These findings have always kind of bothered me, but I think I have a hypothesis that explains it.

The Grand Unified Hypothesis of Build Order

Every tick, the game evaluates every creature and building in sequence. Here's the order in which it does so (according to my hypothesis):

  • 1) Every creature checks its speed to determine whether it can move to the next tile in its path. If it can, it moves. If its next tile is occupied or inaccessible, it recomputes path.
  • 2) Every tile of fluid is evaluated to determine whether it should flow or teleport, and if it should, it does.
  • 3) Every variable-state building is evaluated (more on this later).
  • 4) Every tile of water is evaluated to determine whether it should flow (or maybe teleport), and it does so, if it should.

The important part of this is step 3. In particular, buildings are evaluated in the reverse order to which they were built. If you build a pressure plate, then a door, the game will first run the door's think function, then run the plate's think function.

Here are the think functions for various variable state buildings, as far as I can tell:

Door

  • If a close signal has been generated for this door, close the door.
  • Note that the door doesn't itself evaluate open signals!

Pressure plate

  • If triggering criteria are met, and the device most recently sent a close signal, send an open signal. Additionally, open any doors or hatches linked to this pressure plate, and toggle any linked gear assemblies the appearance of any gear assemblies, making them show up as engaged or disengaged.
  • If triggering criteria are met and the device most recently sent an open signal, don't do anything, except remember this tick.
  • If triggering criteria are not met, and it has been exactly 99 ticks since triggering criteria were met, send a close signal. Additionally, toggle any linked gear assemblies.
  • If triggering criteria are not met, and it has been greater than or less than 99 ticks since triggering criteria were met, don't do anything.

Bridge

  • If no open or close is scheduled for this device, check for a signal. If open, schedule an open in 100 ticks. If close, schedule a close in 99 100 ticks.
  • if no signal, or an open or close is already scheduled, don't do anything.

Screw Pump

  • If the pump is adjacent to a powered gear assembly, there is fluid in its intake tile, and there is no fluid in an acceptable output tile, destroy the water in its intake tile and generate an equivalent amount of water in the first acceptable output tile.
  • Otherwise, don't do anything.

Gear Assembly

  • If an open or close has been generated by a device linked to this assembly, toggle the actual state of this assembly (not the apparent state, which is managed by the pressure plate).
  • If gear assembly is adjacent to a device with power and is engaged, consider this tile powered.
  • If gear assembly is not adjacent to a device with power or is not engaged, do not consider this tile powered.

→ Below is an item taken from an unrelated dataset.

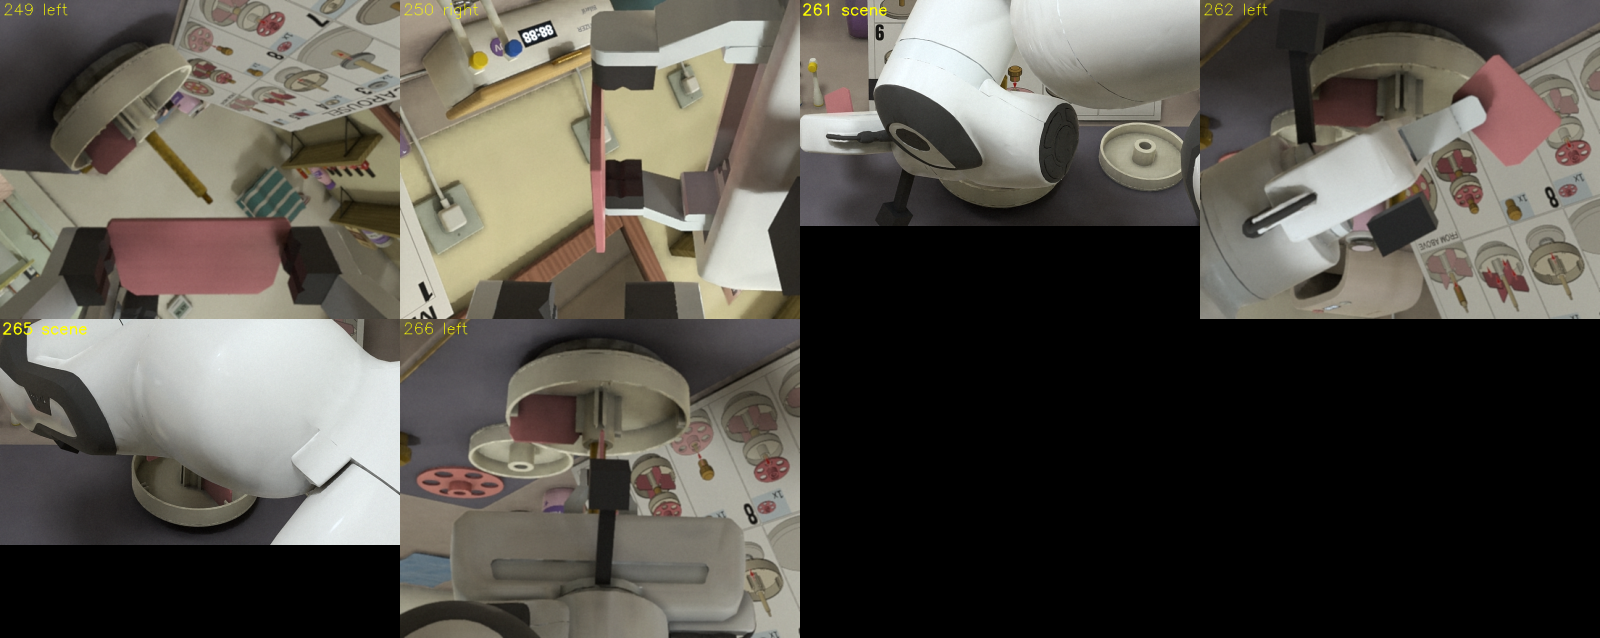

*Note that gear assemblies do not evaluate signals!

Other Furniture

I believe that the think functions described earlier apply to all other forms of furniture. Hatches use the same think function as doors. Grates, bars, and floodgates use the same think function as bridges. Levers require a special note: I believe they function the same way as a pressure plate. However, there's a chance that the dwarf pulling them actually sends the signals, in which case you would expect to see levers functioning as if they were always built before the furniture they trigger. Levers do not function like other furniture! It is the dwarf that sends open and close signals, rather than the furniture, which means that signals from levers are always evaluated before any other buildings. Levers automatically open doors and toggle gear assemblies, since those are not functions of the furniture themselves.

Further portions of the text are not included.